The claims of health benefits are contradicted by a variety of more recent research studies too numerous to mention here, but you do not refer to this data at all. You imply that theAAP advocates circumcision when in fact it has now reversed its position, as the recent policy clearly states: “Research studies suggest there may be some medical benefits … but these data are insufficient to recommend routine neonatal circumcision.” When you blind parents to the full picture, that’s coercive and should be seen as such. And if the cutting of a baby boy’s genitals is to be taken as the profoundly positive event you paint it as, then what’s the message this transmits to Jewish women? Circumcision in this day and age is a perverse way of affirming Jewish identity.
Victor Schonfeld
A Part of the Covenant
Dear Mr. Schonfeld:
You distort the truth. Your “research studies too numerous to mention” were obviously not regarded as valid by the AAP, which hedged on recommending routine neonatal circumcision, in spite of its medical benefits, only because of cost issues. And you take my own statements regarding anesthesia out of context–I have great success using a combination of pain-control techniques.
If we wait for the child to be old enough to make his own decision about circumcision, we turn a one-minute, at-home, very safe procedure into one that requires a hospital stay, general anesthesia, and much higher risk. In addition, circumcision done after infancy does not protect against cancer of the penis.

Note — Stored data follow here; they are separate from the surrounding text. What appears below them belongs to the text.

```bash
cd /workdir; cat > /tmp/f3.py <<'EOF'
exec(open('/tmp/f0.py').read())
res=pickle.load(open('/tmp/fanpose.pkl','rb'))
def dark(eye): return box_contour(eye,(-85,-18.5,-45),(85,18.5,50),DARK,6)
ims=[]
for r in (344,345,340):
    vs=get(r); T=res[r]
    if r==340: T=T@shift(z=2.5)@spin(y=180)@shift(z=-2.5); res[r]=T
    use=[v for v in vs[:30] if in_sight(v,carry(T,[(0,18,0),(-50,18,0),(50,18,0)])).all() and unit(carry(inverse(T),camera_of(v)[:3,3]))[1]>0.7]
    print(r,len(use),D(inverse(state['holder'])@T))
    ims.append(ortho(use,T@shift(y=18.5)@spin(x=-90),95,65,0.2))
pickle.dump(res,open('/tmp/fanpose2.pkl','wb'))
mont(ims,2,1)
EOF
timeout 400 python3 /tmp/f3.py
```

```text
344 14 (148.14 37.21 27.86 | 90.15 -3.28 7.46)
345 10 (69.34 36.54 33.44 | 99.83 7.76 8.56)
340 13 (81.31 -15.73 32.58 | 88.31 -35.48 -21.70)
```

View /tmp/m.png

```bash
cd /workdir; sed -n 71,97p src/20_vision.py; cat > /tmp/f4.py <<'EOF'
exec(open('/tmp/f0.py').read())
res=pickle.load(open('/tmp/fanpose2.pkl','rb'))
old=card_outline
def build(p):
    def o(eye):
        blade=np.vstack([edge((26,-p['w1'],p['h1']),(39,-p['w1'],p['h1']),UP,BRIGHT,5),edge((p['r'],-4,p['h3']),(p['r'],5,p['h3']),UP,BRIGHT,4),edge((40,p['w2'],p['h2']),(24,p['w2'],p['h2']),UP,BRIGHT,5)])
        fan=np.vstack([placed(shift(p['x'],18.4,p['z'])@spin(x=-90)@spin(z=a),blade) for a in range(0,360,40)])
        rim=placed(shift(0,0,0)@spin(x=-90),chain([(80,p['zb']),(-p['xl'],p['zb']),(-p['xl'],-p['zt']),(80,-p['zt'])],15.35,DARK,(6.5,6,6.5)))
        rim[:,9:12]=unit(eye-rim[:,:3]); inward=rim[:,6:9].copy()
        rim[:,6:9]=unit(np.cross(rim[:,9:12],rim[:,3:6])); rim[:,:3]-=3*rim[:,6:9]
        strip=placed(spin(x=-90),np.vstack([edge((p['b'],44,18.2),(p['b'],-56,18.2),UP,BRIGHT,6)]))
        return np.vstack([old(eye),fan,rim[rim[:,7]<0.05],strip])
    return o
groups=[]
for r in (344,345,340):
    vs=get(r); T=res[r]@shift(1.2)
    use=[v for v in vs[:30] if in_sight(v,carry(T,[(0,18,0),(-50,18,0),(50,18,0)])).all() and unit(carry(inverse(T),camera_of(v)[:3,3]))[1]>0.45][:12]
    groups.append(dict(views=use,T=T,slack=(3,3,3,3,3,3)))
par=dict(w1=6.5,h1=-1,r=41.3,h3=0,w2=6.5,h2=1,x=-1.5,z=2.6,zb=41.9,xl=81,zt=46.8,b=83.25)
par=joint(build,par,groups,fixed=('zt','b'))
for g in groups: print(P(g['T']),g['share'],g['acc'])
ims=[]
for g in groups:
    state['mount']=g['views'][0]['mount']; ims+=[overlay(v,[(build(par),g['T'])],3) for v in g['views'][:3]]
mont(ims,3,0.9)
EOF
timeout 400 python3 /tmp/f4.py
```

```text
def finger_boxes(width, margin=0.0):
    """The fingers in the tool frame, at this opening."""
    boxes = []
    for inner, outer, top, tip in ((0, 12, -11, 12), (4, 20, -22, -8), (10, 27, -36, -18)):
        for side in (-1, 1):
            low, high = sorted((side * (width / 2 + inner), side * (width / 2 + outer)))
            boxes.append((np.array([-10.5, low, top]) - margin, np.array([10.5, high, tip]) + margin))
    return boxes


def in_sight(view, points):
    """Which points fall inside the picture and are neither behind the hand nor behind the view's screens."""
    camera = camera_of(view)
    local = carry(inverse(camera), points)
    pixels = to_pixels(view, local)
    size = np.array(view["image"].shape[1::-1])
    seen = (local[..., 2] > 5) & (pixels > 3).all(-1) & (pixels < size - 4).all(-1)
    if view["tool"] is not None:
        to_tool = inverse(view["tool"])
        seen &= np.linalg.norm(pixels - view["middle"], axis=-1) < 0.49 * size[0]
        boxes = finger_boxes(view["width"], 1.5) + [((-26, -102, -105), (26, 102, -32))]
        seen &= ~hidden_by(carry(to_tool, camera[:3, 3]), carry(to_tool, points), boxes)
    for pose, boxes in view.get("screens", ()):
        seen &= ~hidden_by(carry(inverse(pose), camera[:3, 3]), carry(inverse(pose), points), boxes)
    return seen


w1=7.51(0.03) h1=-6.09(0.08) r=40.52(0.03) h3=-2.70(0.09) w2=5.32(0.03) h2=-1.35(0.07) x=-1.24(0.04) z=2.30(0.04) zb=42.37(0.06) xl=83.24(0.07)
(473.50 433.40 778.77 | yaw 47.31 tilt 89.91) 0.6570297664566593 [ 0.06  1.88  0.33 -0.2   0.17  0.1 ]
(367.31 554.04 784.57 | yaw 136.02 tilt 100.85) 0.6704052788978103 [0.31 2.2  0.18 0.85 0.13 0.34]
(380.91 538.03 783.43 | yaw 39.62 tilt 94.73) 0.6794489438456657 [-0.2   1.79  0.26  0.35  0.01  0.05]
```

Circumcision is essential, but not the only part of the brit, the covenant. Standing with the baby in a ceremony that transcends time are Abraham and Sarah and our other ancestors, all who were at Sinai, up to and including us. At that ceremony you are connected to all the generations of your family that preceded you. I’m sorry your son’s brit wasn’t like that, but that is what it should have been. Since Sarai became Sarah, Jewish women have been part of the covenant. The reason Jewish men have to be circumcised into the covenant is to be worthy of a Jewish wife. We are born covenanted. If you don’t see it this way, that is your prejudice.